Read Complete Works of Emile Zola Online
Authors: Émile Zola
Rougon has a band of his own — they all had hands in those days, like the Emperor himself; and since that time we have in a similar way seen Gambetta and his
queue
and Boulanger and his
clique.
And, curiously enough, as in Rougon’s case, those historic coteries were in each instance the prime factors in their leader’s overthrow. Thus we have only to turn to the recorded incidents of history to realise the full truth of M. Zola’s account of the Rougon gang. It is a masterly account, instinct with accuracy, as real as life itself.
And Rougon, on whatever patchwork basis he may have been built, is a living figure, one of a nature so direct, so free from intricacy, that few ignorant of the truth would imagine him to be a patchwork creation at all. Surely, to have so fully assimilated in one personage the characteristics of half-a-dozen known men in such wise that, without any clashing of individual proclivities, the whole six are truthfully embodied in one, is a signal proof of that form of genius which lies in the infinite capacity for taking pains.
If we pass from Rougon to Marsy we find another embodiment of that principle of authority which both help to represent. Rougon, as M. Zola says, is the shaggy fist which deals the knockdown blow, while Marsy is the gloved hand which stabs or throttles. Years ago, when I was unacquainted with this comparison, and was contrasting the rising genius of Emile Zola with that of his great and splendid rival, Alphonse Daudet, I likened M. Zola to the fist and M. Daudet to the rapier. A French critic had previously called the former a cactus and the latter an Arab steed. The cactus comparison, as applied to M. Zola, was a very happy one; for I defy anybody, even the smuggest of hypocrites, to read M. Zola’s works without some prickings of conscience. And verily I believe that most of the opposition to the author of the Rougon-Macquart series arises from that very cause.

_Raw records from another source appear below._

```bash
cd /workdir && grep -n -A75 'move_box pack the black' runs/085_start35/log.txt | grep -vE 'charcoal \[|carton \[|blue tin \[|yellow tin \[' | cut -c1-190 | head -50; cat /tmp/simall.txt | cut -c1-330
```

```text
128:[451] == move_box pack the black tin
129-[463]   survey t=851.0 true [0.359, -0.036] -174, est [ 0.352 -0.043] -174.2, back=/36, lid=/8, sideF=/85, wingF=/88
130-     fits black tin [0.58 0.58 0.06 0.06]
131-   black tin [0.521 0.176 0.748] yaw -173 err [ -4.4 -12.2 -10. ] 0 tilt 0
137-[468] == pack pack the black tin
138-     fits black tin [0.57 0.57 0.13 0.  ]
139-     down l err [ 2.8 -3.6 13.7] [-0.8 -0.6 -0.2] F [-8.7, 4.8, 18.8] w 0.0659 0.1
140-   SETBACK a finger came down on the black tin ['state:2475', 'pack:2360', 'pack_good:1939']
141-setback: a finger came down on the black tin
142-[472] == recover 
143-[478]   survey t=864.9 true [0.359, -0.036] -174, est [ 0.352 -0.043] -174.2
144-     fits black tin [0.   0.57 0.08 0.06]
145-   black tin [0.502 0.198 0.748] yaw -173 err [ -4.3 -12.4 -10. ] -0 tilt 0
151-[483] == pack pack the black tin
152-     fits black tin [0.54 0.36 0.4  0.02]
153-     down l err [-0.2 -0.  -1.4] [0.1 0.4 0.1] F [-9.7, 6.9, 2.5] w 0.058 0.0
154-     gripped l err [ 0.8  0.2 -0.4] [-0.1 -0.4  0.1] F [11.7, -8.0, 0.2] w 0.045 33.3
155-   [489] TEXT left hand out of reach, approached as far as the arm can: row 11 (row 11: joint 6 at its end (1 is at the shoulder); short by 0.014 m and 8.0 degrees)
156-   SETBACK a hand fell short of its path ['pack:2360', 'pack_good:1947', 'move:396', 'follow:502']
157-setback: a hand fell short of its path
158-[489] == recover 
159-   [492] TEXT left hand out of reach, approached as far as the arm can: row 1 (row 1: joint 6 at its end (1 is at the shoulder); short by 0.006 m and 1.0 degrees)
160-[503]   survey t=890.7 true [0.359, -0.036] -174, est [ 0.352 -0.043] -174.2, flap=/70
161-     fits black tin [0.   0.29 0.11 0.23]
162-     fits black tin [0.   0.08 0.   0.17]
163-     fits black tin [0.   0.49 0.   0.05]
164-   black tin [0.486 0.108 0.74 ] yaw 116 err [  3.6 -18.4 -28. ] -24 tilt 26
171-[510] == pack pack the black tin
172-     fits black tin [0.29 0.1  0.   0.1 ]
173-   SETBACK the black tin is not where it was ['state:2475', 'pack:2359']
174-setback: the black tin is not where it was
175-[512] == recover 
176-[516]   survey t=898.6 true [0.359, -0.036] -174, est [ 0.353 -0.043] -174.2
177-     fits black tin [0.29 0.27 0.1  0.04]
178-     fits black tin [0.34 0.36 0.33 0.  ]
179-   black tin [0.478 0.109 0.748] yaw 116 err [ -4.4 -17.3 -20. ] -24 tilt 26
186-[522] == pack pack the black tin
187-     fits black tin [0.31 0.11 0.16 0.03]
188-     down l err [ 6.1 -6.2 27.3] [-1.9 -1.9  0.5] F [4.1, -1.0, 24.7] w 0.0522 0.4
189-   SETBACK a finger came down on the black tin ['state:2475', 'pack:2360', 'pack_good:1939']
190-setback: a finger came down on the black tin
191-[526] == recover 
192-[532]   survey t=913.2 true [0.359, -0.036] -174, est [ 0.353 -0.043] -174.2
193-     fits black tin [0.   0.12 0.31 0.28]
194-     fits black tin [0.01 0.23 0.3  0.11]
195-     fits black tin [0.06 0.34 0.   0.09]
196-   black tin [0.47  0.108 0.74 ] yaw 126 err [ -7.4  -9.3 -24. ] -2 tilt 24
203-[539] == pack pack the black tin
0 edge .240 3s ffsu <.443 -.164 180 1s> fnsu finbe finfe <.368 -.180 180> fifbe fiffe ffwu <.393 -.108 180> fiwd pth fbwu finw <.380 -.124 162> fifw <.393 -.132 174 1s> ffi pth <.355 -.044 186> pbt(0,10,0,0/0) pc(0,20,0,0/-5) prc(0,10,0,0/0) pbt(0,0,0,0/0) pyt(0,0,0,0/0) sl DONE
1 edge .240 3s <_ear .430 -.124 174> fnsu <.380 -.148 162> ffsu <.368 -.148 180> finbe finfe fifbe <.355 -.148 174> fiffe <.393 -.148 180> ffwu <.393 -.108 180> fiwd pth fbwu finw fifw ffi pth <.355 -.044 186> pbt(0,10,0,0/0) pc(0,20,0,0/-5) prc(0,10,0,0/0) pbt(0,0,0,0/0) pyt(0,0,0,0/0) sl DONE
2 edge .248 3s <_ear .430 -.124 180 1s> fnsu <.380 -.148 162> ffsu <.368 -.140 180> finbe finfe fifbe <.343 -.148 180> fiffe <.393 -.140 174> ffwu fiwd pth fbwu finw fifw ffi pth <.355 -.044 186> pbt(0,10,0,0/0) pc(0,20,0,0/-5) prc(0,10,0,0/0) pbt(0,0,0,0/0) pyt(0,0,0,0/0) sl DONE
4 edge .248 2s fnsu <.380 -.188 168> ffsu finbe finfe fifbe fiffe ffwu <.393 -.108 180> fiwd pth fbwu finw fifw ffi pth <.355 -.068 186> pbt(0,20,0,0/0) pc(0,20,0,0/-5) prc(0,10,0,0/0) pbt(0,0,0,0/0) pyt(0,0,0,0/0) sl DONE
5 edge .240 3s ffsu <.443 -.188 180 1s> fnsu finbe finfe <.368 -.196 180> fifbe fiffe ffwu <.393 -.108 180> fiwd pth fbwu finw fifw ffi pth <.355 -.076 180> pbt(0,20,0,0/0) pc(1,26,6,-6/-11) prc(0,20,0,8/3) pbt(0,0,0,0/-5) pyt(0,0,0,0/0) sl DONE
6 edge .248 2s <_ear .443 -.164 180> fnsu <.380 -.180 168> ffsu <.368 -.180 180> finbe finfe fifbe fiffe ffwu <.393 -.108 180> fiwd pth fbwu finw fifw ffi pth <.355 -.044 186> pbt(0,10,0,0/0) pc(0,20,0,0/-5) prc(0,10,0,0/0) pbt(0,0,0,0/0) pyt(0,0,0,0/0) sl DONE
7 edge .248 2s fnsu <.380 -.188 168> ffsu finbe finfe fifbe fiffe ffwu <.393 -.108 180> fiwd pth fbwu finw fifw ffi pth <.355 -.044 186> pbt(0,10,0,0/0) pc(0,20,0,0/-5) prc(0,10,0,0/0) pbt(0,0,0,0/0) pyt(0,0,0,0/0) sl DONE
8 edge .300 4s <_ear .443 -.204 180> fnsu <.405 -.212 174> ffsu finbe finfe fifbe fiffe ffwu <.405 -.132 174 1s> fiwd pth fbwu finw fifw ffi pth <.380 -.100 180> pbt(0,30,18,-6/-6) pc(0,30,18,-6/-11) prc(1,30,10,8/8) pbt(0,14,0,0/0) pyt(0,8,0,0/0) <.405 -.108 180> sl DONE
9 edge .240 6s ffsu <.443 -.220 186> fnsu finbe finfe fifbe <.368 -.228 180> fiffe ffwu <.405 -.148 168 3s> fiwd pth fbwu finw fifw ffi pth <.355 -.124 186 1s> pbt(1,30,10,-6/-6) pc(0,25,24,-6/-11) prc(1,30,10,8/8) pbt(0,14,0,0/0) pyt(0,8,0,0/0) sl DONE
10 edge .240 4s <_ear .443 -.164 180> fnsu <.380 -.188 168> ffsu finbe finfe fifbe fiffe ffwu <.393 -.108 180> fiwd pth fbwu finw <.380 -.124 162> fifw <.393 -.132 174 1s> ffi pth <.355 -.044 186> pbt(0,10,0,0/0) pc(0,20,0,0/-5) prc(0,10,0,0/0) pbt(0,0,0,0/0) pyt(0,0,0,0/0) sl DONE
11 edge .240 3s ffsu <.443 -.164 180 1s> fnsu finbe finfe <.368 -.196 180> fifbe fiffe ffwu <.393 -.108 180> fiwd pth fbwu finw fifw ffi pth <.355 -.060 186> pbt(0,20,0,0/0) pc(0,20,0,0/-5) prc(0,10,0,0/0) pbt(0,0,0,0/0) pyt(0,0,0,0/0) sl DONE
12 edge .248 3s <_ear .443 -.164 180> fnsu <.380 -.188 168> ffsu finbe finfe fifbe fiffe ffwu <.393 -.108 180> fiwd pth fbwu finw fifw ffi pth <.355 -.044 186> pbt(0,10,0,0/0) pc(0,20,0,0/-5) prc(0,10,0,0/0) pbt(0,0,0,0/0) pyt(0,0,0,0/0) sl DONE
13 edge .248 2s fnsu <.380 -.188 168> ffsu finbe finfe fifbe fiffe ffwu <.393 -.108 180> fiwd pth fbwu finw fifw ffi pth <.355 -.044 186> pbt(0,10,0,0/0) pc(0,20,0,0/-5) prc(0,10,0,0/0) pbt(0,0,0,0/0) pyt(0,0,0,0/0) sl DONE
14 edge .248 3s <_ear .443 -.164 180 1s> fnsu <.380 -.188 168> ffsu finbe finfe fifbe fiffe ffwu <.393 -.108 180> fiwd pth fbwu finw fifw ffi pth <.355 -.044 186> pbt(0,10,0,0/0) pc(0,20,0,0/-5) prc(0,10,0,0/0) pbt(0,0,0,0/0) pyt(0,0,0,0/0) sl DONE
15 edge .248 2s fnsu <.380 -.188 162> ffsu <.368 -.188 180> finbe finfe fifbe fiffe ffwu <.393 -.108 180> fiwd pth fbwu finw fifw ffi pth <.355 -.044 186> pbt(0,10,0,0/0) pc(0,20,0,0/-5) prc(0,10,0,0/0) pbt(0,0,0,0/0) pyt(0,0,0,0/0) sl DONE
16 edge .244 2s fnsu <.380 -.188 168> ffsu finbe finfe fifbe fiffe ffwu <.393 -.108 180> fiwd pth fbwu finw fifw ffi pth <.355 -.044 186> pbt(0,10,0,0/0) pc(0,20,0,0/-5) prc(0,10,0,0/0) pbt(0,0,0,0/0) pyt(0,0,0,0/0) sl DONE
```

But I must return to Marsy, though he need not detain me long, for he only flits across the following pages with his regal air and sardonic smile. For a fuller and, in some degree, a more favourable portrait, one must turn to the pages of Daudet, who of course could not write ill of the man to whom he owed his start in life. In the present work, slight as is the sketch, Marsy, or Morny, the name signifies little, is shown as he really was — venal, immoral, witty, and exquisitely polite. Then there is Delestang, who, physically, represents M. Magne; while in like way Beulin d’Orchère, the judge whose sister marries Rougon, is copied from Delangle, whose bulldog face is alluded to by most of the
anecdotiers
of the Empire. La Rouquette is, by name at all events, a connection of Forcade de la Roquette — a stepbrother of Marshal St. Arnaud — who rose to influence and power in the latter days of the Empire; and M. de Plouguern, the profligate old senator, reminds me in some respects of that cynical and eccentric Anglomaniac, the Marquis de Boissy. The various members of Rougon’s band are sketched from less-known people. Kahn I cannot quite identify, but I suspect him to be the deputy who was mixed up in the scandal of the Graissesac railway line, to which M. Zola refers as the line from Niort to Angers. However, there is no member of the band that I like better than Béjuin, the silent deputy, who never asks a favour, and yet has favours continually showered upon him. I have known a man of that character connected with English public life.
To return to those of M. Zola’s masculine characters who may be identified with real personages, none is more genially, more truthfully, portrayed than Chevalier Rusconi, the Italian or, more correctly, Sardinian, Minister in Paris. Here we have that most amiable of men, Chevalier Nigra, of whom Prosper Mérimée once said in my presence: ‘C’est un bohème tombé dans la diplomatie.’ Withal, Chevalier Nigra — who, though very aged, still serves his country, I believe, with distinction at Vienna — was a very good diplomatist indeed; one of Cavour’s right-hand men, one of those to whom Italy owes union and liberty. And what a career was his in France, and what memoirs might he not write! Few diplomatists ever had stranger experiences: from all the secret plotting which so largely helped to make Victor Emmanuel King of Italy to the surveillance so adroitly practised over the Empress Eugénie, whose support of Pope Pius IX. was ever an obstacle to Italian aspirations. For her Nigra-Rusconi became the handsome, gallant courtier; he was a musician, could sing and dance, was proficient in every society accomplishment, and before long the Empress’s Monday receptions at the Tuileries, those
petits Lundis
enlivened by the wit of Mérimée, were never complete without him. Yet, all the time, a stern duel was being fought between him and the consort of Napoléon III. And so long as her husband ruled France she kept her adversary at bay. Rome, capital of Italy, was but the fruit of Sedan. Yet Nigra was chivalrous. When the hitter hour of reckoning arrived, he stood by the woman who had so long thwarted him. He and Prince Richard Metternich smuggled her out of the Tuileries in order that she might escape to England, beyond the reach of the infuriated Parisians.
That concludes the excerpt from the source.